Le seul chapiteau historié, côté sud, nous présente deux personnages énigmatiques. Regardant le nord, une femme aux grandes oreilles (elle entend) et portant ceinture (lien avec Cluny) lève une main au ciel pour les énergies cosmiques, l’autre étant tournée vers la terre et les énergies telluriques. Ceci est confirmé par la présence de d’un serpent et d’un crocodile s’abreuvant à ses seins. C’est la mère nourricière.
Regardant à l’ouest, au couchant, un homme également aux grandes oreilles et lui aussi ceinturé, portant la barbe en signe de connaissance et de sagesse, montre entre ses cuisses le symbole de la virilité.
L'intérieur
L’église se compose d’une nef à quatre travées flanquée de deux bas-côtés, d’un transept, d’une travée de chœur et d’une abside en hémicycle entourée de deux absidioles.
Au-dessus du portail occidental se trouve une tribune en encorbellement, reproduction en miniature de celle de la grande abbatiale de Cluny III.

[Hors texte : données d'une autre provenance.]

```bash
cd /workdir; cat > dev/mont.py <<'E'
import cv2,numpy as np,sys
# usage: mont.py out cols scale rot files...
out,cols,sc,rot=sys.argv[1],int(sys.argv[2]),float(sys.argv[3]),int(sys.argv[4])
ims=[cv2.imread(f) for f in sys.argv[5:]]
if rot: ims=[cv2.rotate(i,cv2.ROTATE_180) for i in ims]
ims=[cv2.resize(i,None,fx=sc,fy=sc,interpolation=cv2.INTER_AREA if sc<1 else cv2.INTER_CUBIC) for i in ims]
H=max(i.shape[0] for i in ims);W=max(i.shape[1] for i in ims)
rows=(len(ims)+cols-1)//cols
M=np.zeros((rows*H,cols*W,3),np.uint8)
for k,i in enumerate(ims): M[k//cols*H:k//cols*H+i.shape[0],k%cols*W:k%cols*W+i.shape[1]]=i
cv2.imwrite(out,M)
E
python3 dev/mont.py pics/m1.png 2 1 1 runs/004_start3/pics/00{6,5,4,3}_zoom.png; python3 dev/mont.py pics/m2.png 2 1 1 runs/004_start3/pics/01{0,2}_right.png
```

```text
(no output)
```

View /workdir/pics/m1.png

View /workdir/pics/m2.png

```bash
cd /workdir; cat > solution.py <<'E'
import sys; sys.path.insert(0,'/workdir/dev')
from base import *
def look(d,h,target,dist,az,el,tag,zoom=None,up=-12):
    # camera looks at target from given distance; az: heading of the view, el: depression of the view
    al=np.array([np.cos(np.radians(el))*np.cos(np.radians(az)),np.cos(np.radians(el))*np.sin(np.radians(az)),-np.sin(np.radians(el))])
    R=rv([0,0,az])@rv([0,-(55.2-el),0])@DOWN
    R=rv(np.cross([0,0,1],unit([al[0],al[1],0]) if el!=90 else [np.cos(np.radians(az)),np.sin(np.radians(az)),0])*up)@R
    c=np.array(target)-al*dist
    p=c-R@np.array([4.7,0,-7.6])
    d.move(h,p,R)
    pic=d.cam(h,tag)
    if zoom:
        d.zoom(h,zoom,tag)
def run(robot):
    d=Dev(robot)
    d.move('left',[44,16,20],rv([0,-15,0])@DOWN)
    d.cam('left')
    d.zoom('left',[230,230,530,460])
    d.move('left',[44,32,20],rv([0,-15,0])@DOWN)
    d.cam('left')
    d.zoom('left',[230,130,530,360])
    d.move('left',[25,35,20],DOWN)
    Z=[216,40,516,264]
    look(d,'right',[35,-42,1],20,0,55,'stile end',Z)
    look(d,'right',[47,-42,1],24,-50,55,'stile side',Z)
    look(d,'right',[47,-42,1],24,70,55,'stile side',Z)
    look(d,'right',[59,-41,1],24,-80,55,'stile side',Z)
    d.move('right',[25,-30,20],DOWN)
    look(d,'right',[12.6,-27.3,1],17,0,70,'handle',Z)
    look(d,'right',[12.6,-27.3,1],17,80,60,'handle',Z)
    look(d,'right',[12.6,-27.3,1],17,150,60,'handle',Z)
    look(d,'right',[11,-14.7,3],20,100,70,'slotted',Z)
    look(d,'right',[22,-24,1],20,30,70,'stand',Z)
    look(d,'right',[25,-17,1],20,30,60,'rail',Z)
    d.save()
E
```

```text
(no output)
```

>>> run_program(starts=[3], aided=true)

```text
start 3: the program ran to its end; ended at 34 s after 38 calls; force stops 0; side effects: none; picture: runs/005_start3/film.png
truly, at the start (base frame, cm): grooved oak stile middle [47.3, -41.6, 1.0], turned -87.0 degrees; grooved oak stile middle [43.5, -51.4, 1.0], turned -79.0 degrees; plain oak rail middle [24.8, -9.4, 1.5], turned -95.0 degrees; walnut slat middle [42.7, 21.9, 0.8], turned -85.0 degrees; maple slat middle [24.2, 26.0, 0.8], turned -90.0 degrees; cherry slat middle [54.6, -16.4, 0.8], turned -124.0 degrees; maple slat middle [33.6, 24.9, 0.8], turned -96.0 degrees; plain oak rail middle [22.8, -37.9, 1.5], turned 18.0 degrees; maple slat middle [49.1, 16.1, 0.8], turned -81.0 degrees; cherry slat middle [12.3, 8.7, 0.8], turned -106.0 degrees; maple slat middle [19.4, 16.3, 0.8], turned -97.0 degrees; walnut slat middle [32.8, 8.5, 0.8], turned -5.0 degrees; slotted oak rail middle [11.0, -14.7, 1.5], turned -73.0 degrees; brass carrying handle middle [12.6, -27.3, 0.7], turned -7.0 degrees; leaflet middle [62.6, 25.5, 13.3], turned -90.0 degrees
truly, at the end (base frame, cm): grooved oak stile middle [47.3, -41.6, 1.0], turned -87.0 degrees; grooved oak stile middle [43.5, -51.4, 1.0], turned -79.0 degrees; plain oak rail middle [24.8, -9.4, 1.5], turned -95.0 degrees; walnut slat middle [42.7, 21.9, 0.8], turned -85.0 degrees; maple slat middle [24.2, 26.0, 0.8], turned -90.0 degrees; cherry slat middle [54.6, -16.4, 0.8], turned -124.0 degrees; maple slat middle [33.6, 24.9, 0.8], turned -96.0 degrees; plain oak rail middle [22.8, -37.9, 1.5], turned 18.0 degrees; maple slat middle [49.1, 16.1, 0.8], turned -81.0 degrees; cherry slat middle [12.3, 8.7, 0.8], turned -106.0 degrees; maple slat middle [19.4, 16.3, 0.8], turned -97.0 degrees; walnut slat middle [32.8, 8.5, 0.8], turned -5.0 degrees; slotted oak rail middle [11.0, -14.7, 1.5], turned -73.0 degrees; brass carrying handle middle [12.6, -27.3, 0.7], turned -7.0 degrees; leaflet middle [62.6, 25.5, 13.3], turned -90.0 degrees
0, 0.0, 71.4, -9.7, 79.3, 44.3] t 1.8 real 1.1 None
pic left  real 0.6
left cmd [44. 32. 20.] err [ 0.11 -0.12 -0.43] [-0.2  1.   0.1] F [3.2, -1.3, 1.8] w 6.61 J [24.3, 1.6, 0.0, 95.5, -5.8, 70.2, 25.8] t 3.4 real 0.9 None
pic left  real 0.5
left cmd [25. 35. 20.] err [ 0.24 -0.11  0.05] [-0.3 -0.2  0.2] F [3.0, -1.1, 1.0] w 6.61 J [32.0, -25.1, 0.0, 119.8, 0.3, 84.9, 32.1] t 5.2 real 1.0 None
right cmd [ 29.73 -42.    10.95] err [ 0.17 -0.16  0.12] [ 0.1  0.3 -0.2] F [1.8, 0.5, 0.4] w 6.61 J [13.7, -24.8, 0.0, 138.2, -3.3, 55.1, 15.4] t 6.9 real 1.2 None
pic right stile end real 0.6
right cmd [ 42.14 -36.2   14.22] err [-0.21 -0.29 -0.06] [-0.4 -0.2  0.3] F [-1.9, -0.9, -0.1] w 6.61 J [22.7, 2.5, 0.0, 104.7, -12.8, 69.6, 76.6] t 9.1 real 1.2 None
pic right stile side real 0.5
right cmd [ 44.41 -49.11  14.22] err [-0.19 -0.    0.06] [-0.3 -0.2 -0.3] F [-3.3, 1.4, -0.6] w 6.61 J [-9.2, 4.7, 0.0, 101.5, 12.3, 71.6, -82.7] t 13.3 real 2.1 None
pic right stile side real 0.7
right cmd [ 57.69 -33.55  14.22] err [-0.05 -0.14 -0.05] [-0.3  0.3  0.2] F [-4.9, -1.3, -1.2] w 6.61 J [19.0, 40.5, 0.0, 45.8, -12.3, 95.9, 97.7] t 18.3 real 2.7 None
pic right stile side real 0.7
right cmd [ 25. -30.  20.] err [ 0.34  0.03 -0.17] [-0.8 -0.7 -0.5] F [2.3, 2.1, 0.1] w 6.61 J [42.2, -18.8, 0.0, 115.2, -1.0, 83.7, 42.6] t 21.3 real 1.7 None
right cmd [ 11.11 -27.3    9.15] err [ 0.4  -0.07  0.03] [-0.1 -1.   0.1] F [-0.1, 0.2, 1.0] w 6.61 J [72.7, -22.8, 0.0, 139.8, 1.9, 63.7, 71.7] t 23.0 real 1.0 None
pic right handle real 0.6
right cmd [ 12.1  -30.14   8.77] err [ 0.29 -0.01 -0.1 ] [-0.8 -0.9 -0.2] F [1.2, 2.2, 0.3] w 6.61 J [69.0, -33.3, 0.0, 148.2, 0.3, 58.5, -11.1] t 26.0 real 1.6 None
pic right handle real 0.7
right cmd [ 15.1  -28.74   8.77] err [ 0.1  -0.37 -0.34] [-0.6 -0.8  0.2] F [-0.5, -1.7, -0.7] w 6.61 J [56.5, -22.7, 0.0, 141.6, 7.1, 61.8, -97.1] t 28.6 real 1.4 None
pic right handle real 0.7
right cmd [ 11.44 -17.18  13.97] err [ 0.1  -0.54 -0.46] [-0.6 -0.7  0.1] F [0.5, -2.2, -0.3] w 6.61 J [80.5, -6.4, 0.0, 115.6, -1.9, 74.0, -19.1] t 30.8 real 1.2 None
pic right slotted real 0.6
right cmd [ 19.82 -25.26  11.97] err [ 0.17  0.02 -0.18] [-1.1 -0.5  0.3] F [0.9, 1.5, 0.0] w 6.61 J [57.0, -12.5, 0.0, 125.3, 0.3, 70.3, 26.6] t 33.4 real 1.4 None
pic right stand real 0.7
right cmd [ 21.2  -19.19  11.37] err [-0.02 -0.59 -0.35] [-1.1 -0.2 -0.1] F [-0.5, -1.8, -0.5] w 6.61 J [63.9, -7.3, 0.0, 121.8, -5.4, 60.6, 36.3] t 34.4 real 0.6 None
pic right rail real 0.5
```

La nef, achevée vers 1125/1130, d’influence clunisienne, communique avec les deux bas-côtés par de grandes arcades en cintre brisé. Les trois premières travées sont couvertes d'une voûte en plein cintre surbaissée, refaite au XIXème siècle.

Entre le niveau des grandes arcades et celui des fenêtres hautes s'ouvre un triforium à six arcatures sur colonnettes qui forme une galerie décorative, sans aucune fonction de circulation.
Les piliers cruciformes sont cantonnés, du côté de la nef, de pilastres cannelés. Les chapiteaux ne sont pas enseignants et se contentent de motifs feuillus. Seuls quelques figures sortent des feuillages, et un aigle aux ailes déployées nous montre la limite entre l’église basse et l’église haute, prêt à prendre son envol.
La croisée du transept est surmontée d’une coupole-lanterne octogonale reposant sur des trompes et décorée d’arcatures.

L’entrée de la travée de chœur est gardée par deux sculptures sur culots. Des diables ? Pourquoi ? Parce que l’un est cornu ? Mais alors où est sa queue fourchue ? Regardez bien. Celui du sud, côté solaire, porte le ciel d’une seule main. Il semblerait qu’il soit en position d’évacuer la matière lourde avant de passer dans le saint des saints.
Celui du nord, côté lunaire, porte des cornes, celles du croissant de lune. Mais en regardant mieux, j’ai vu apparaître la figure du Baphomet. En effet, le personnage porte une tonsure, des cornes, il tire la langue, ses oreilles sont démesurées, ses yeux grands ouverts. Il ne manque que les ailes pour représenter le symbole de la sagesse et de la connaissance, image synthétique de la science et de la tradition.